MEATLESS MONDAY: GRILL-ROASTED EGGPLANT CAPONA OVER ROASTED POTATOES

Just look at these beauties!  I almost don’t want to cook them; I’d rather cradle and caress them, they’re so perfectly smooth and ripe.  But cook them I will.  (Re-reading this, I’m anticipating a couple of responses:  some will be thinking I really should get out more; others will be right there with me.)

I’ve waxed on and on about the pleasures of produce and market offerings in both Italy and France last summer.  Whenever we went into a market to pick up cooking ingredients, picnic items, deodorant (long story for another time), we would wander the aisles in a state of wonder.  Olive oils, salts, cheeses, pastas – all would practically bring us to our knees.  And who knew cream came in so many forms!  I recently wrote about the amazing Sicilian Pestos; well, jewel-like jars of bruschetta toppings were just as jaw-dropping.  Spreading them on breads with cheese and salumi for a portable lunch wasn’t satisfying enough.  Nor was dipping into them with rustic crocante (as soon as I can bear to turn on the oven, I’ll get back to attempting to recreate their shattery-tender texture) before dinner in the evening.  We finally took to whisking them into our vinaigrettes for evenings’ sumptuous salads.

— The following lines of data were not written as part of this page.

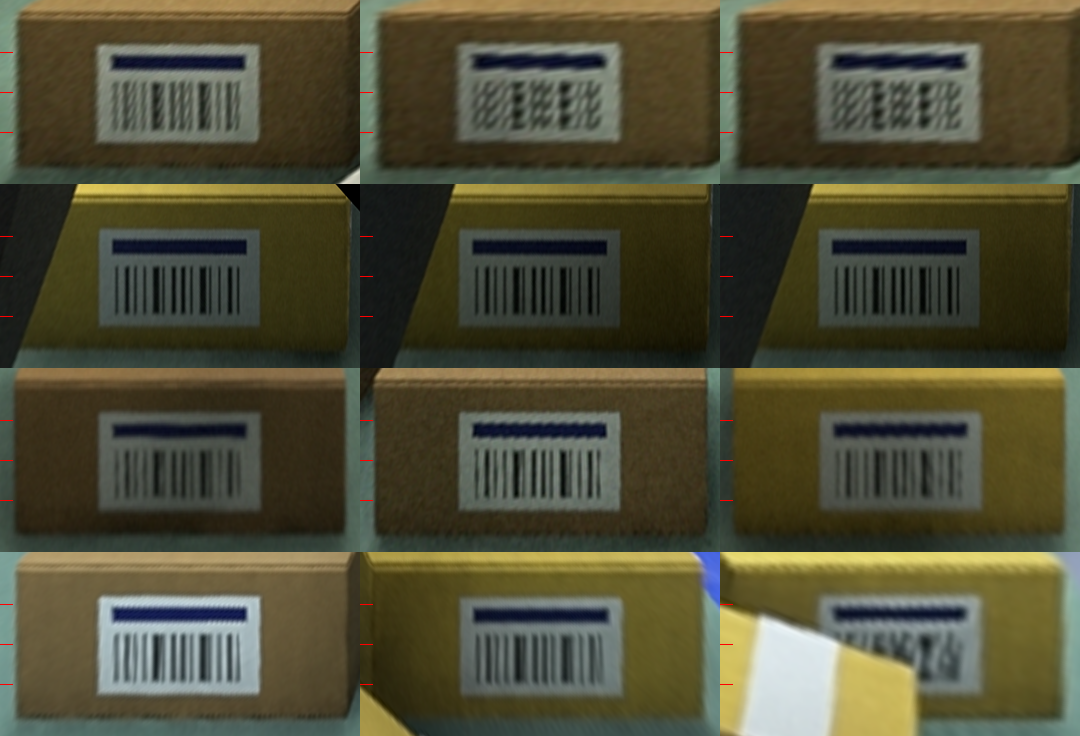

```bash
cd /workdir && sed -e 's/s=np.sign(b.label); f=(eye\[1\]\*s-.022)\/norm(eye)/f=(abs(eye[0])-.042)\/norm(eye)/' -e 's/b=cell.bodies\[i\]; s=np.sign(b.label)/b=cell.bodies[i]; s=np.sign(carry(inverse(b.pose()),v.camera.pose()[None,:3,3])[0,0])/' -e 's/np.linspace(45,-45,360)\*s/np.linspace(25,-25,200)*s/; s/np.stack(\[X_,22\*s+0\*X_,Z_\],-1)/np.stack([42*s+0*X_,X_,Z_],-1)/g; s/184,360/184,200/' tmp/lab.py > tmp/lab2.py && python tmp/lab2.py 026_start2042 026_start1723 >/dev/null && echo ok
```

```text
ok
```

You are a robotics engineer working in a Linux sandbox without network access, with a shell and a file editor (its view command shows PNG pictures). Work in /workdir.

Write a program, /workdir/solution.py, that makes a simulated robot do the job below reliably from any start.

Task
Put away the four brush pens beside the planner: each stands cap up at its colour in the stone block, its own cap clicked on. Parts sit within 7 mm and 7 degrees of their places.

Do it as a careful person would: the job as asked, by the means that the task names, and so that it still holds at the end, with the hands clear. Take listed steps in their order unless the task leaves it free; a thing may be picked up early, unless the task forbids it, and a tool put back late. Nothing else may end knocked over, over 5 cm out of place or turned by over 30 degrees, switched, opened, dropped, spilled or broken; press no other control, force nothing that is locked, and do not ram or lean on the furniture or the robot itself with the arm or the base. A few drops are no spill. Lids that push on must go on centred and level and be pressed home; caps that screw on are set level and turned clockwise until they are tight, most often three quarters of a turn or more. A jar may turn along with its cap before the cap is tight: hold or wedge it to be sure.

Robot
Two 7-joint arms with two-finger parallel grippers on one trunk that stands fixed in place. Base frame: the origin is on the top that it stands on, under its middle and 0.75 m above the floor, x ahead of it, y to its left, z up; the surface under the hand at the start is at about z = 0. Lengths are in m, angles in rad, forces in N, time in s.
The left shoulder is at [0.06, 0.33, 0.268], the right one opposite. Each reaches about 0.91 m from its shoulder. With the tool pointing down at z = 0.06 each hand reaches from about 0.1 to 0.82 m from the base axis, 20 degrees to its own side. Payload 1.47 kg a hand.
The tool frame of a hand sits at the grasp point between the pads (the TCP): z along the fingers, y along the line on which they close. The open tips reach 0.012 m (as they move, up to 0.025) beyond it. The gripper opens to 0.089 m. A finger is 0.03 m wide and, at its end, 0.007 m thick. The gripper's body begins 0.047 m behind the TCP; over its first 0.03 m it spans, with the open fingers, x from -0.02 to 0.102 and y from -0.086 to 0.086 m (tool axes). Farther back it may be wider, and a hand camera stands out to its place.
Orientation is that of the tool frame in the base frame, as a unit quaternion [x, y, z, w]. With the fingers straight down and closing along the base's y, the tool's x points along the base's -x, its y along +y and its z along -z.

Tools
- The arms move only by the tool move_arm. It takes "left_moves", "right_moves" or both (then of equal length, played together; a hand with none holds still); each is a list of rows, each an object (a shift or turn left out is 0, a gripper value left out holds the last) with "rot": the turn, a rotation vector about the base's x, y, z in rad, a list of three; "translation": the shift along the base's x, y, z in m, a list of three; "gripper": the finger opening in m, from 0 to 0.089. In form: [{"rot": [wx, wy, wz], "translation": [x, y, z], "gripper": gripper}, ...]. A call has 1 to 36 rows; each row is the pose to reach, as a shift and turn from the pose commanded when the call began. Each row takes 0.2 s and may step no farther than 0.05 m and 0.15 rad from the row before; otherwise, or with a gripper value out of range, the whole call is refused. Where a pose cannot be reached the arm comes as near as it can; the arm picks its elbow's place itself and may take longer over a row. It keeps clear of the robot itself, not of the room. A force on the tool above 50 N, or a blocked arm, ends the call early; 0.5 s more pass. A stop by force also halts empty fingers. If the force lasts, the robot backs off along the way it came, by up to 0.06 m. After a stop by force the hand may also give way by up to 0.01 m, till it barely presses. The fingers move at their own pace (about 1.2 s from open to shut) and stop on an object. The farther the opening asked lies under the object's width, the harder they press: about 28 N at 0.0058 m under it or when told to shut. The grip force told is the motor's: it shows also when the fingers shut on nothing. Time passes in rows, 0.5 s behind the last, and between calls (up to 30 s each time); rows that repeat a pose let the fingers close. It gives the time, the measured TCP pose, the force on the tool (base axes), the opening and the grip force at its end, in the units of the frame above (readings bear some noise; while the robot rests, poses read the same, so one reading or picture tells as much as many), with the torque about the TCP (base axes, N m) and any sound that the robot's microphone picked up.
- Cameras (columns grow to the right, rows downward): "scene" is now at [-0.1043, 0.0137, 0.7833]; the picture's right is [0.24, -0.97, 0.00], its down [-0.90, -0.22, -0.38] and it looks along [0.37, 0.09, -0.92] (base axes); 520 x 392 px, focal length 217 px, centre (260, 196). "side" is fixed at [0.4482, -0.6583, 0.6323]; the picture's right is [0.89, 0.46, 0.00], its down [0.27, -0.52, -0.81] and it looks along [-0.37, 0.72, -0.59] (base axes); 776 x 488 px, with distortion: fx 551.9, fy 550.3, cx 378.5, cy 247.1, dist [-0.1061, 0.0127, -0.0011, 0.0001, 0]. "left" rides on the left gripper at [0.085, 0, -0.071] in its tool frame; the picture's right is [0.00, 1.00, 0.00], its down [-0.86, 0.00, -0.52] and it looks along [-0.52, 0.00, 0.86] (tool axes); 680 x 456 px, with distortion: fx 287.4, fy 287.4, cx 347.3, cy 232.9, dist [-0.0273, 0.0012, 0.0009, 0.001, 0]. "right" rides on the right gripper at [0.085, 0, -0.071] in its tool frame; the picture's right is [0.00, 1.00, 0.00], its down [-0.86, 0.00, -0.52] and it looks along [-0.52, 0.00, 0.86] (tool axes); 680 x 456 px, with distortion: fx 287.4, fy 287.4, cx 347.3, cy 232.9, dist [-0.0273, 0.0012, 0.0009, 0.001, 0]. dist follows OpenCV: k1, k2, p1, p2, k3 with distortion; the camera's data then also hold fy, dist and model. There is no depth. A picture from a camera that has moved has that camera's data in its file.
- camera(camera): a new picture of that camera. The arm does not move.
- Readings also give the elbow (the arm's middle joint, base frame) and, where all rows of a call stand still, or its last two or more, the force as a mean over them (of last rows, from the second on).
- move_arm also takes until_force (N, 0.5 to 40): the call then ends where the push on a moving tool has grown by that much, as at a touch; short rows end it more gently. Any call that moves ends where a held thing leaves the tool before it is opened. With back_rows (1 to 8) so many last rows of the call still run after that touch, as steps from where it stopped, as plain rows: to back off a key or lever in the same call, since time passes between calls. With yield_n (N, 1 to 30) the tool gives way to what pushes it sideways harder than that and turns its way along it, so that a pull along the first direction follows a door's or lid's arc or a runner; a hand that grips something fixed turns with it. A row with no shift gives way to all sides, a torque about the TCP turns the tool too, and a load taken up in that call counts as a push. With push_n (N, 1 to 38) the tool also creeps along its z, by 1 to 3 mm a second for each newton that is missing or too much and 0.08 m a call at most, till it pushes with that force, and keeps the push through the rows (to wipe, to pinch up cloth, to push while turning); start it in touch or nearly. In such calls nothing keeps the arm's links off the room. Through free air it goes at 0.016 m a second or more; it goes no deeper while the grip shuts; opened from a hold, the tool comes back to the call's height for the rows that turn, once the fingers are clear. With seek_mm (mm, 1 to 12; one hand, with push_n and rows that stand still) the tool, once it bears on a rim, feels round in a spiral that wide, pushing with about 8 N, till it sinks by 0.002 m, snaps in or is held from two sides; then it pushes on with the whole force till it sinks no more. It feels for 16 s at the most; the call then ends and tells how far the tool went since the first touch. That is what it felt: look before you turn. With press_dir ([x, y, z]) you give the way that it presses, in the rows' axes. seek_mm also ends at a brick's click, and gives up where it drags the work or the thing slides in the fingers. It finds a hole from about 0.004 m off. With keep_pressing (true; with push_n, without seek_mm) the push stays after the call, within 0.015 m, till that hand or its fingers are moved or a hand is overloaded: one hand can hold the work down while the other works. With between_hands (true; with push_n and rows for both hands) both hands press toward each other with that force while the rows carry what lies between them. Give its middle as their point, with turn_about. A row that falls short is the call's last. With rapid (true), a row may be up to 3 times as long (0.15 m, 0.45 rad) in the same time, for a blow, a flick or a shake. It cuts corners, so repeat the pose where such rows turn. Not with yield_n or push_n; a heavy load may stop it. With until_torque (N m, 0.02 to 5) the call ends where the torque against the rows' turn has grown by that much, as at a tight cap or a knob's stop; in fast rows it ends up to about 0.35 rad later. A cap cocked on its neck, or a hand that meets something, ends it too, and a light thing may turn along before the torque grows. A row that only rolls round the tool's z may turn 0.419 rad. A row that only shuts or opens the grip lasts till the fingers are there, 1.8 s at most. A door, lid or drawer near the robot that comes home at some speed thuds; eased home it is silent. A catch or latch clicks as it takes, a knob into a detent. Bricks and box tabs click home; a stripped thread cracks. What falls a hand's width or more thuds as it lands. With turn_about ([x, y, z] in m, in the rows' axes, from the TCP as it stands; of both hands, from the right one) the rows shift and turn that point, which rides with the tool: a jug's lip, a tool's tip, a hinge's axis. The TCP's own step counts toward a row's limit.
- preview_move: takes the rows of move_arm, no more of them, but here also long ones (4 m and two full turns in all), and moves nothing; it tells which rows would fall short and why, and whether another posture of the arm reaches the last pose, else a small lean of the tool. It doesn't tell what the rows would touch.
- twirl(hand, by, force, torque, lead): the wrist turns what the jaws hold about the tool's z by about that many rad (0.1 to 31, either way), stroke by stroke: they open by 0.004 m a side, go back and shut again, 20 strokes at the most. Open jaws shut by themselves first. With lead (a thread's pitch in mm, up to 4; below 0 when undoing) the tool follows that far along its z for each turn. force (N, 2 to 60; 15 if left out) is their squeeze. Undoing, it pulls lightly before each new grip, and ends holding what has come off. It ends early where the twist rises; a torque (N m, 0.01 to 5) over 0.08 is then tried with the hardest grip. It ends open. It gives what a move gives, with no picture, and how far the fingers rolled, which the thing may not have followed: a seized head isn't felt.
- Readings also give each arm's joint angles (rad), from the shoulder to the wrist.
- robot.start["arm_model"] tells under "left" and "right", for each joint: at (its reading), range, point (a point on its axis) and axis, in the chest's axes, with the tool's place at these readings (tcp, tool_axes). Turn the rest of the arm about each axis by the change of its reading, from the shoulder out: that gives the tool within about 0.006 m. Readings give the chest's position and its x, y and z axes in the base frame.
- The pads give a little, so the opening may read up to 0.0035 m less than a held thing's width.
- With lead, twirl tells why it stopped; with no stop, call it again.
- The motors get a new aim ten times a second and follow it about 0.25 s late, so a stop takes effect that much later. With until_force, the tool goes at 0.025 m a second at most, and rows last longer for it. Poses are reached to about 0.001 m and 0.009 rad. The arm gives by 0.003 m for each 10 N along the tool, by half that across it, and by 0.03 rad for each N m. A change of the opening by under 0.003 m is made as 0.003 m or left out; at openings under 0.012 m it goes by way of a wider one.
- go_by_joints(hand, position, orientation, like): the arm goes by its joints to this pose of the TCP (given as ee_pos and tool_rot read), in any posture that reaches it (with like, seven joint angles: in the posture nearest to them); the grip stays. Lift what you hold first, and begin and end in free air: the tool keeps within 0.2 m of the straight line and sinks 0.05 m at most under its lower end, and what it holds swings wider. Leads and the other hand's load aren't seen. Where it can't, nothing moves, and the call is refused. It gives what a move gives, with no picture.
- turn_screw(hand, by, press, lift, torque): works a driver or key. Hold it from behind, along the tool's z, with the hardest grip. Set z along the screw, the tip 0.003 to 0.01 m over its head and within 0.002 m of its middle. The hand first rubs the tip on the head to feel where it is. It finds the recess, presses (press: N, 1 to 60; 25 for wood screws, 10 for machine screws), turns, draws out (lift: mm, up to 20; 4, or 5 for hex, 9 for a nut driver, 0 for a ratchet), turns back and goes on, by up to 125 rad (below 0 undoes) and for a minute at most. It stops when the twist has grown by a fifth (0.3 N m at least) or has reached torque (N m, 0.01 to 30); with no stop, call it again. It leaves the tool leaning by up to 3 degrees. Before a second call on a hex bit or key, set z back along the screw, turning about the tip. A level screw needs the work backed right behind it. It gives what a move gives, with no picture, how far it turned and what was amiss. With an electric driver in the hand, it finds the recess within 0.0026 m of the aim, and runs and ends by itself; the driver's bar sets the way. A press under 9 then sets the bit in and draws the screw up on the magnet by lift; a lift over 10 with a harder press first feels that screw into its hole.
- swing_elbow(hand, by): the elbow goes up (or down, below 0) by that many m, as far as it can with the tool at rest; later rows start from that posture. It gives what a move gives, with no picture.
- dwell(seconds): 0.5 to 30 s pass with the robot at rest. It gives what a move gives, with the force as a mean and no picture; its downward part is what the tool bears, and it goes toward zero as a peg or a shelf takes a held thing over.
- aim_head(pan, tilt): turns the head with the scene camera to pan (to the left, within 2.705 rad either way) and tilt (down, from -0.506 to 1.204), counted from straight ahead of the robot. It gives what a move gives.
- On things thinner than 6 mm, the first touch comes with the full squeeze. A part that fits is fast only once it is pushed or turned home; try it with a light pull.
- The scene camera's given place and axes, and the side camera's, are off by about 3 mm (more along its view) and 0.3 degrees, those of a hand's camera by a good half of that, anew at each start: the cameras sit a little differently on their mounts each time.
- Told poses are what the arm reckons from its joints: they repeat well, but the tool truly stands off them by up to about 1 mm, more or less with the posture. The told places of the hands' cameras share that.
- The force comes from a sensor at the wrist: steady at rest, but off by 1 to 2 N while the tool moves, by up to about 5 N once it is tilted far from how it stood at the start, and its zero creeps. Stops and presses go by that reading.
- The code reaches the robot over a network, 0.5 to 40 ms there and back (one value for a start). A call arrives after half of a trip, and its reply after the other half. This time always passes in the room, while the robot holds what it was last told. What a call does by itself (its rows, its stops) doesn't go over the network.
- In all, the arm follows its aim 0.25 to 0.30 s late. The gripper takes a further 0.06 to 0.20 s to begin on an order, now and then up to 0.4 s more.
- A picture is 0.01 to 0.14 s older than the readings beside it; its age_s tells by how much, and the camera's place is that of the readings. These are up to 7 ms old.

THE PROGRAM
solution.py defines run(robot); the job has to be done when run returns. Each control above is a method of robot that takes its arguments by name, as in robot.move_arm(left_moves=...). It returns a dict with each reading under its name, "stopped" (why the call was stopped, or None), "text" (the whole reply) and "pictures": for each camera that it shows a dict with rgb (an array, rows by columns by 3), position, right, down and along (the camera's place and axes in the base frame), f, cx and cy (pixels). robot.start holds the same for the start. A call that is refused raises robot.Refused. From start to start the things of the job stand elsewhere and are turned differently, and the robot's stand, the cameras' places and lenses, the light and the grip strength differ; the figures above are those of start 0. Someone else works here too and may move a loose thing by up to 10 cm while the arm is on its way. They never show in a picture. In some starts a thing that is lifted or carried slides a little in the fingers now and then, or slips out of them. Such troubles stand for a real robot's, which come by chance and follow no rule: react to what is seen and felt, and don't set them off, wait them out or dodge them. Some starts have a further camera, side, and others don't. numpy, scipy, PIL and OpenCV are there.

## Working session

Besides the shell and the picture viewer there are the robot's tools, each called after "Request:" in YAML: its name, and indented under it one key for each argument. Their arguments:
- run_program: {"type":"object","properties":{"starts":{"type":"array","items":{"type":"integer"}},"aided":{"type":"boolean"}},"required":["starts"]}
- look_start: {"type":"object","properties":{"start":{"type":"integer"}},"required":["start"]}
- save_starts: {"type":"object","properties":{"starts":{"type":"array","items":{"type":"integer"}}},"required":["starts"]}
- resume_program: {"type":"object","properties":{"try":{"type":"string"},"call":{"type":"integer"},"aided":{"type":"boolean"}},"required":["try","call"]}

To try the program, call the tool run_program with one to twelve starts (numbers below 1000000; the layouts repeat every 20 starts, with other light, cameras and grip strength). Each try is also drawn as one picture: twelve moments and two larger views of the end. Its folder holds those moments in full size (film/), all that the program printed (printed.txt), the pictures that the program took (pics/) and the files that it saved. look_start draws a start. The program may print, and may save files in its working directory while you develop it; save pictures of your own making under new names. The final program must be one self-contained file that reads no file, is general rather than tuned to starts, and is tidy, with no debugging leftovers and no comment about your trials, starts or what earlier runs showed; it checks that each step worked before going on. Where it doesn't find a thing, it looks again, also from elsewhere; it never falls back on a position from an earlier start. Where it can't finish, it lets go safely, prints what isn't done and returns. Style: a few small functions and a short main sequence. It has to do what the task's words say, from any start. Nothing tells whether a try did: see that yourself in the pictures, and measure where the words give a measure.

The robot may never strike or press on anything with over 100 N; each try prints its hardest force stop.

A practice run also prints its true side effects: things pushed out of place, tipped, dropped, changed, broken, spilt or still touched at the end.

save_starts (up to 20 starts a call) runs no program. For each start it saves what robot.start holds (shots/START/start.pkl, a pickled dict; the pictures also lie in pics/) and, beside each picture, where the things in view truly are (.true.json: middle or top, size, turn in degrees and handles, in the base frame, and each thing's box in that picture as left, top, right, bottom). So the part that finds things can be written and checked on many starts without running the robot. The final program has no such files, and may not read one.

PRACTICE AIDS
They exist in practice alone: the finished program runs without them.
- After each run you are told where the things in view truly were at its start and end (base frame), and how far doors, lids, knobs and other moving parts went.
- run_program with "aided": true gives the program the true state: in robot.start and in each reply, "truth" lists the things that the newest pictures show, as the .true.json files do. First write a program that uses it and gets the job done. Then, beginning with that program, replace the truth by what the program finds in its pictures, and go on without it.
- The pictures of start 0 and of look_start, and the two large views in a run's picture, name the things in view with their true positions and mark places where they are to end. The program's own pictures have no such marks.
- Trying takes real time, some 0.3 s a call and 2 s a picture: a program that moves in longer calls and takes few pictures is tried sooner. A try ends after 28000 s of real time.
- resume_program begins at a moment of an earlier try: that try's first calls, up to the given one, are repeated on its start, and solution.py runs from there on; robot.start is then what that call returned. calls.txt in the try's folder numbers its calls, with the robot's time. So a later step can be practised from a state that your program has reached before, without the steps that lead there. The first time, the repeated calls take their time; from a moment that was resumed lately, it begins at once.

As fields are delivering up sun-warmed abundance, each trip to the farmers market these days brings happy memories flooding back and simultaneously sets the idea wheel spinning.  When I spied these gorgeous eggplants, I knew instantly what I was going to do with them.  This combination brings together flavors from some of our Italian favorites.  Yes, the grill will be making another appearance.

ROASTED EGGPLANT CAPONATA

Makes about 2 cups  Leftovers freeze perfectly

2 small or 1 large eggplant

Olive oil

Sea or kosher salt and pepper

2 small tomatoes, or 1 large

4 cloves garlic, smashed and peeled

2 small onions, or 1 large, 1/2″ dice

Olive oil

Sea or kosher salt and pepper

8-ounce jar of artichoke hearts packed in olive oil

1 dried pepper of moderate heat, rehydrated

2 anchovies

1 teaspoon capers

1/4 cup Kalamata or Niçoise olives

1 small handful Italian parsley, chopped

Zest and juice of 1 lemon

2 ounces olive oil

Sea or kosher salt and pepper

  1. Light your fire or start your grill.  Make the fire a big one – it has a lot of work to do.
  2. Trim the stem ends off the eggplants, then slice them in half the long way.  Brush the cut sides with olive oil and season lightly with salt and pepper.  When the fire is ready, lay the eggplants cut side down on the grate.  Close the lid, and damp down the top and bottom vents about half way.  Roast the eggplants until you can pierce them very easily with a sharp knife, about 5-7 minutes minutes.  Remove them from the grill and place them on a plate or a baking sheet.
  3. While the eggplants are grilling, set your dried pepper to rehydrate.  I used a mulatto, one of the peppers I received from Marx Foods.  It is described as having a mild heat level along with a chocolate/licorice flavor, both of which are perfectly accurate.  You could also use a puya chile, or half of a poblano.  I’m going for the deep tones you get from milder chiles, as opposed to the bright ones from hotter chiles.  Break the chile apart with your hands, and put it in a small bowl.  Fill it with boiling water to cover, and set a plate over the bowl to retain the heat.
  4. Open the bottom vent all the way, and set your grill pan on the grate to warm.  When you hear sizzle upon dropping a piece of onion or tomato onto it, add the tomato-garlic-onion mixture.  Use a pair of long tongs – the fire will be hot – to move the vegetables around gently as they warm through and begin to caramelize.  They’ll pick up deep flavors from drippings hitting hot coals.  When the onions have taken on some good color, remove the pan from the grill, and return the vegetables to the bowl in which you tossed them with oil.
  5. Now it’s time to roast the potatoes.

GRILL-ROASTED POTATOES

I like to use little gold-fleshed potatoes.  They’re tender as can be when cooked, and need only to be quartered or halved.

Aluminum foil

2 to 3 petite golden potatoes per person

1 or 2 cloves of garlic per person, smashed and peeled

Sea or kosher salt and pepper

Olive oil

  1. Tear off a sheet of foil about 12″ x 12″ for each person
  2. Wash and quarter the potatoes.  Set the potatoes in the center of each piece of foil.  Add the garlic to each, and season with salt and pepper.  Drizzle each with an ounce or so of olive oil.  Seal the packets by rolling the sides together over the center and folding in the ends several times.  Set them on the grill grate and close the lid.  Damp down the top and bottom vents about half way.  Allow potatoes to cook until you can pierce them easily through the top of the foil with a sharp knife.  Remove from the fire.

TO SERVE

All of the potatoes

Caponata

Parmesan cheese, as much as you like

Chiffonade of basil leaves

While the potatoes are roasting, prepare the caponata.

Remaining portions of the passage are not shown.